Uskup menduga apa yang disampaikan Ratzinger yang setelah itu menjadi Paus Benediktus XVI ada kaitannya dengan kunjungan Paus Yohanes Paulus II ke Indonesia, termasuk ke Medan pada 8-12 Oktober 1989.

“Saat itu, Paus Yohanes secara terang-terangan mengagumi persatuan Indonesia dalam fakta kebhinekaan yang ada. Mungkin inspirasi inilah yang tertuang dalam dokumen yang disampaikan oleh Kardinal Joseph Ratzinger,” kenangnya.

Karena itu, Uskup kelahiran Naga Dolok, 25 September 1941 tersebut secara lugas menyimpulkan Bhineka Tunggal Ika adalah hakekat Gereja Katolik yang harus diwujudkan dan diamalkan.

“Konsekuensinya, membela, memperjuangkan dan mempertahankan Bhineka Tunggal Ika adalah bagian dari perwujudan iman Katolik,” ujarnya lugas.

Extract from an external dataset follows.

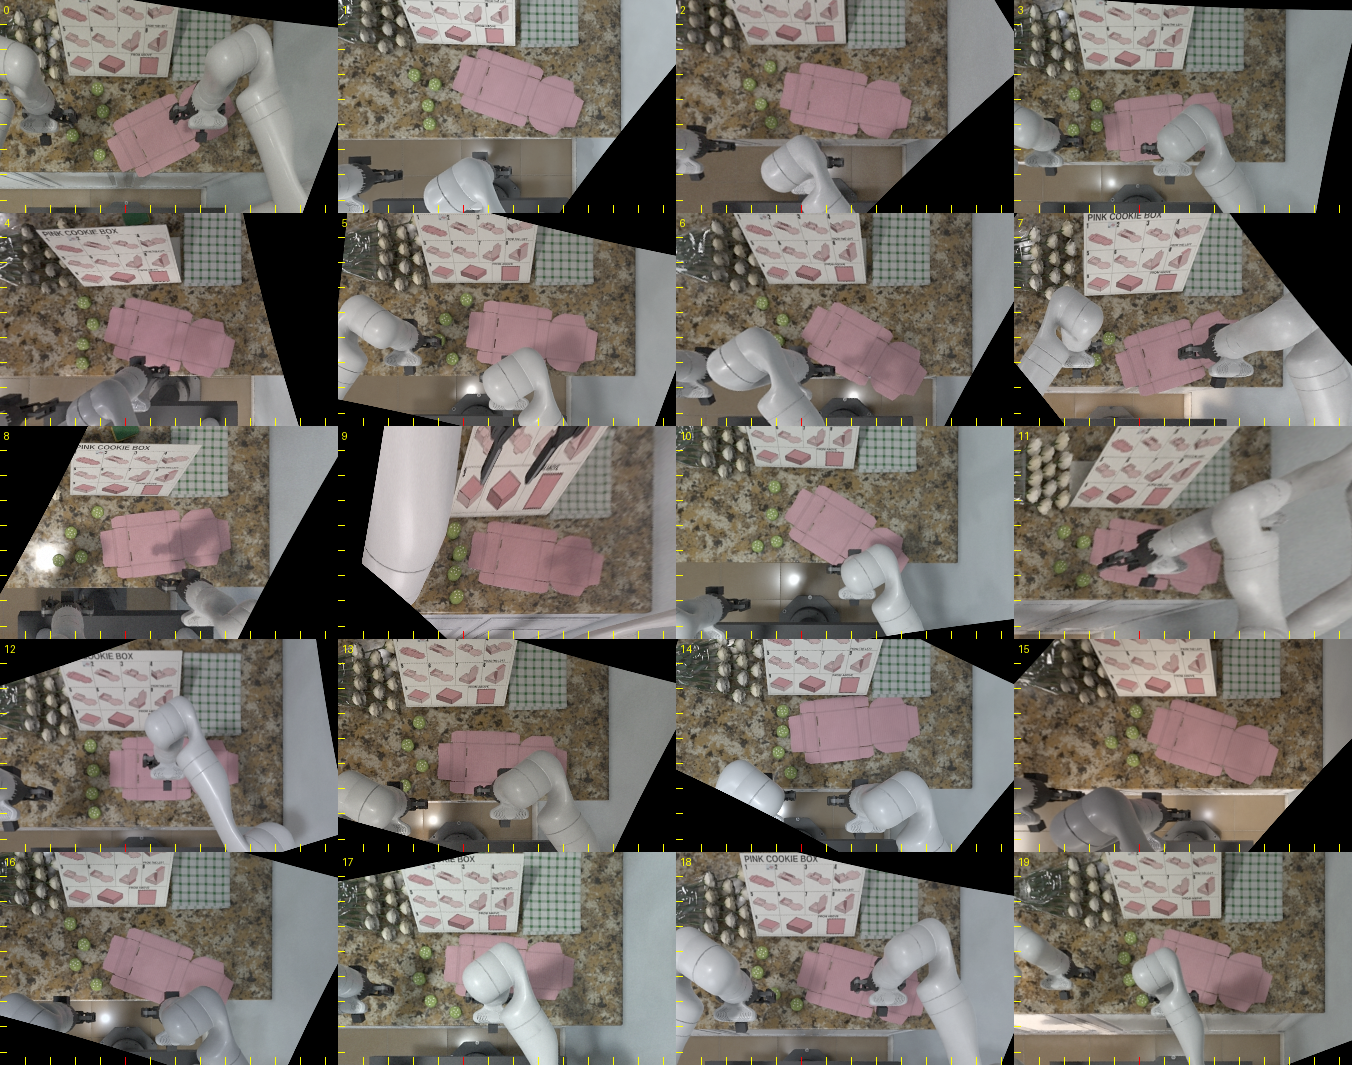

Dalam prinsip terakhir, Uskup menyebut umat Katolik Indonesia harus mendukung perwujudan perdamaian lestari. Ini sudah tercantum dalam preambul UUD 1945 alinea keempat yang berbunyi: “Kemudian daripada itu untuk membentuk suatu pemerintah negara Indonesia yang melindungi segenap bangsa Indonesia dan seluruh tumpah darah Indonesia dan untuk memajukan kesejahteraan umum, mencerdaskan kehidupan bangsa, dan ikut melaksanakan ketertiban dunia yang berdasarkan kemerdekaan, perdamaian abadi dan keadilan sosial…,”

“Kita dapat mencontoh teladan perwujudan damai yang diajarkan toloh perjuangan kemerdekaan India. Mahatma Ghandhi. Ia mengajarkan ahimsa, gerakan damai tanpa kekerasan. Prinsip ini menurut pengakuannya juga terinspirasi dari ajaran Katolik tentang cinta kasih,” ungkapnya.

Pada bagian akhir wawancara, Uskup yang memiliki motto:  “Ad pasquam et aquas conducit me”, yang artinya “Ia (Tuhan-red) membimbing aku ke padang yang hijau dan ke air yang tenang” tersebut mengajak umat Katolik di Indonesia untuk selalu siap sedia memperjuangkan hadir dan lestarinya konsensus kebangsaan.

“Mari kita perjuangkan empat konsensus kebangsaan seturut nilai-nilai ke-Katolik-an kita,” pungkasnya.